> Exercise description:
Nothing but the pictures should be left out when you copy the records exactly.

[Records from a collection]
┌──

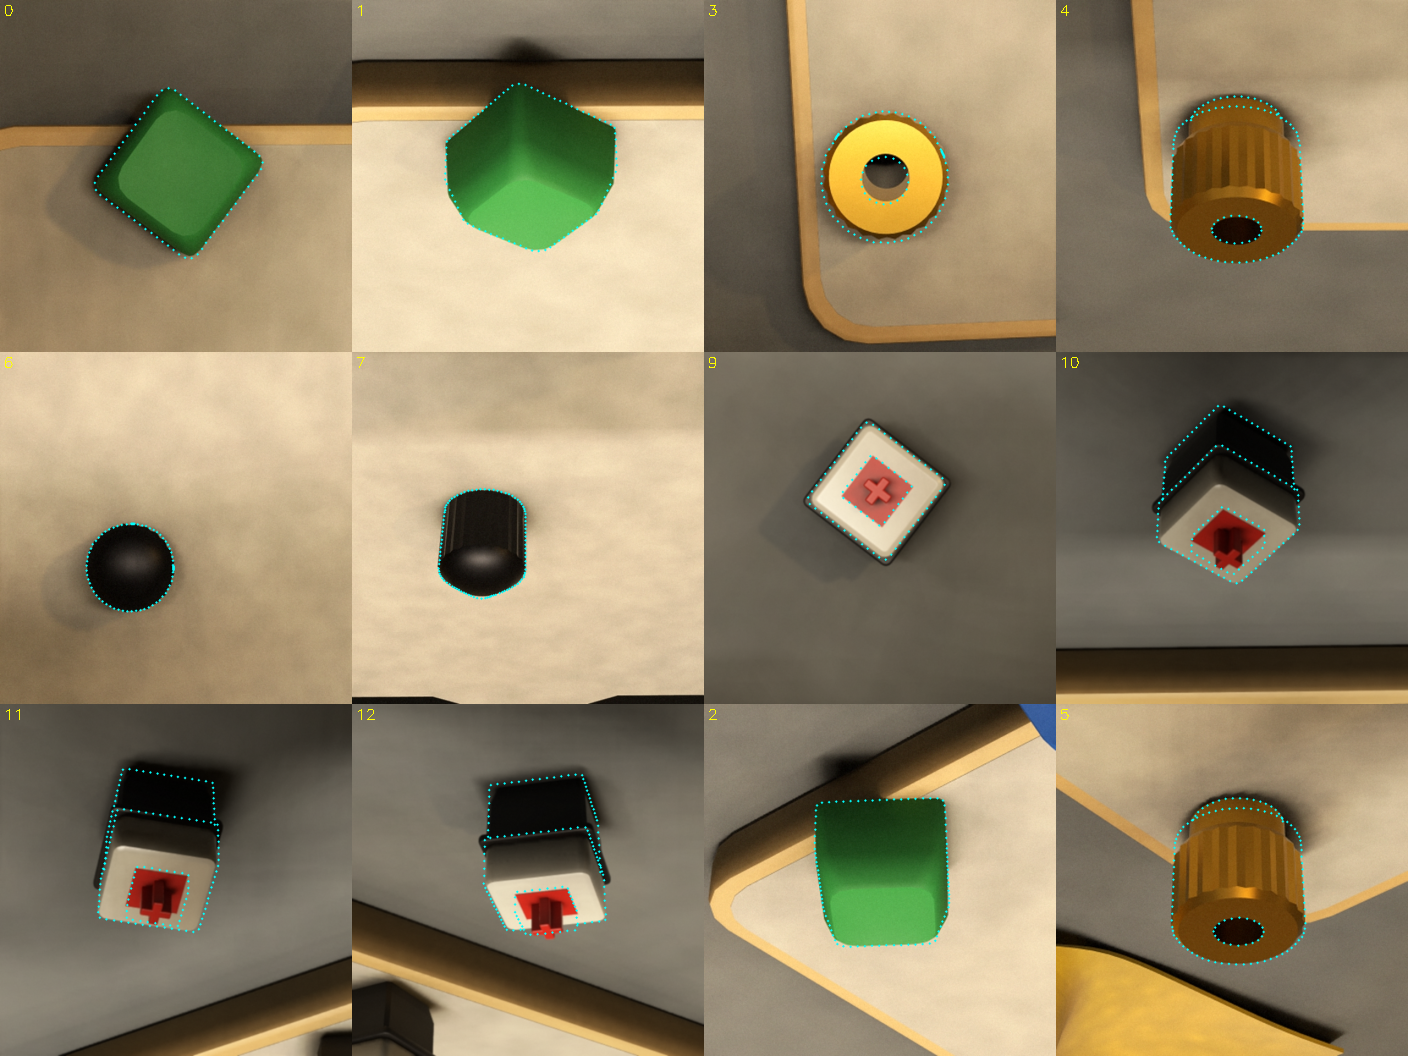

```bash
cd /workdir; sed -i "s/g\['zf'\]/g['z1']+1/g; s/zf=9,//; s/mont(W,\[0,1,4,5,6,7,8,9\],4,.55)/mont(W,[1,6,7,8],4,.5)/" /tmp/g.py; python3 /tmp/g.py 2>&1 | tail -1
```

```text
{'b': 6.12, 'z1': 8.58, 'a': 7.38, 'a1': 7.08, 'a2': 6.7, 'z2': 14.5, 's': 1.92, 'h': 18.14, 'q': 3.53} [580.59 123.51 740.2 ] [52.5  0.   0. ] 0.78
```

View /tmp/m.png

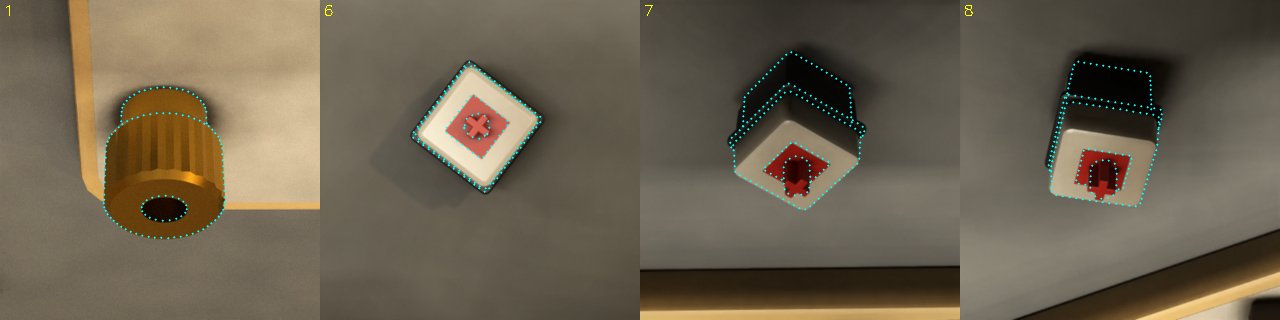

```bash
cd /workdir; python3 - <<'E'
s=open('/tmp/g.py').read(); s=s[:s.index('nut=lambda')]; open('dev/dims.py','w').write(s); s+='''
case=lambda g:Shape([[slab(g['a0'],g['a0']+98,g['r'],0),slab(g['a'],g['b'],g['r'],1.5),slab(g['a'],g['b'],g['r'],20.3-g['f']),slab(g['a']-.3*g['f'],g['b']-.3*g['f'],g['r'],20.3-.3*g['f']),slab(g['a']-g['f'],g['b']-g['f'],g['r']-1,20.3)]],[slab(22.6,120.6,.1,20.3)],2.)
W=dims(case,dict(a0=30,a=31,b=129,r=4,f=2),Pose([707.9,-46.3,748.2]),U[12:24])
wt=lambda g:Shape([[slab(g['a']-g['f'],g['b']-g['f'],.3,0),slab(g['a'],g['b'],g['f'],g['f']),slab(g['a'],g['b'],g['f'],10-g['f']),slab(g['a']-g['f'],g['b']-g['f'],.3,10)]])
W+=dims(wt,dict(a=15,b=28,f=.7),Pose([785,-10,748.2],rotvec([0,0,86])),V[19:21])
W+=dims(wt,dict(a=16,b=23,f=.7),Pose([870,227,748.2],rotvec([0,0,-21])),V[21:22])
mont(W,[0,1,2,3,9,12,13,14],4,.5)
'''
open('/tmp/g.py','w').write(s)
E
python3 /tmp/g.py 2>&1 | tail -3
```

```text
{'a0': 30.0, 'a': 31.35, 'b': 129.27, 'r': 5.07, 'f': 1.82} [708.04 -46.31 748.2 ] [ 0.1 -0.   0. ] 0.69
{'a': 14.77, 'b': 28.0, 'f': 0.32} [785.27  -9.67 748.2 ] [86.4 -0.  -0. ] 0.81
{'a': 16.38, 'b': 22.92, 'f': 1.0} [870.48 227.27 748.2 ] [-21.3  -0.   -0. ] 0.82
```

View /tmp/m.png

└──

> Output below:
```bash
cd /workdir; sed -i "s/g\['zf'\]/g['z1']+1/g; s/zf=9,//; s/mont(W,\[0,1,4,5,6,7,8,9\],4,.55)/mont(W,[1,6,7,8],4,.5)/" /tmp/g.py; python3 /tmp/g.py 2>&1 | tail -1
```

```text
{'b': 6.12, 'z1': 8.58, 'a': 7.38, 'a1': 7.08, 'a2': 6.7, 'z2': 14.5, 's': 1.92, 'h': 18.14, 'q': 3.53} [580.59 123.51 740.2 ] [52.5  0.   0. ] 0.78
```

View /tmp/m.png


```bash
cd /workdir; python3 - <<'E'
s=open('/tmp/g.py').read(); s=s[:s.index('nut=lambda')]; open('dev/dims.py','w').write(s); s+='''
case=lambda g:Shape([[slab(g['a0'],g['a0']+98,g['r'],0),slab(g['a'],g['b'],g['r'],1.5),slab(g['a'],g['b'],g['r'],20.3-g['f']),slab(g['a']-.3*g['f'],g['b']-.3*g['f'],g['r'],20.3-.3*g['f']),slab(g['a']-g['f'],g['b']-g['f'],g['r']-1,20.3)]],[slab(22.6,120.6,.1,20.3)],2.)
W=dims(case,dict(a0=30,a=31,b=129,r=4,f=2),Pose([707.9,-46.3,748.2]),U[12:24])
wt=lambda g:Shape([[slab(g['a']-g['f'],g['b']-g['f'],.3,0),slab(g['a'],g['b'],g['f'],g['f']),slab(g['a'],g['b'],g['f'],10-g['f']),slab(g['a']-g['f'],g['b']-g['f'],.3,10)]])
W+=dims(wt,dict(a=15,b=28,f=.7),Pose([785,-10,748.2],rotvec([0,0,86])),V[19:21])
W+=dims(wt,dict(a=16,b=23,f=.7),Pose([870,227,748.2],rotvec([0,0,-21])),V[21:22])
mont(W,[0,1,2,3,9,12,13,14],4,.5)
'''
open('/tmp/g.py','w').write(s)
E
python3 /tmp/g.py 2>&1 | tail -3
```

```text
{'a0': 30.0, 'a': 31.35, 'b': 129.27, 'r': 5.07, 'f': 1.82} [708.04 -46.31 748.2 ] [ 0.1 -0.   0. ] 0.69
{'a': 14.77, 'b': 28.0, 'f': 0.32} [785.27  -9.67 748.2 ] [86.4 -0.  -0. ] 0.81
{'a': 16.38, 'b': 22.92, 'f': 1.0} [870.48 227.27 748.2 ] [-21.3  -0.   -0. ] 0.82
```

View /tmp/m.png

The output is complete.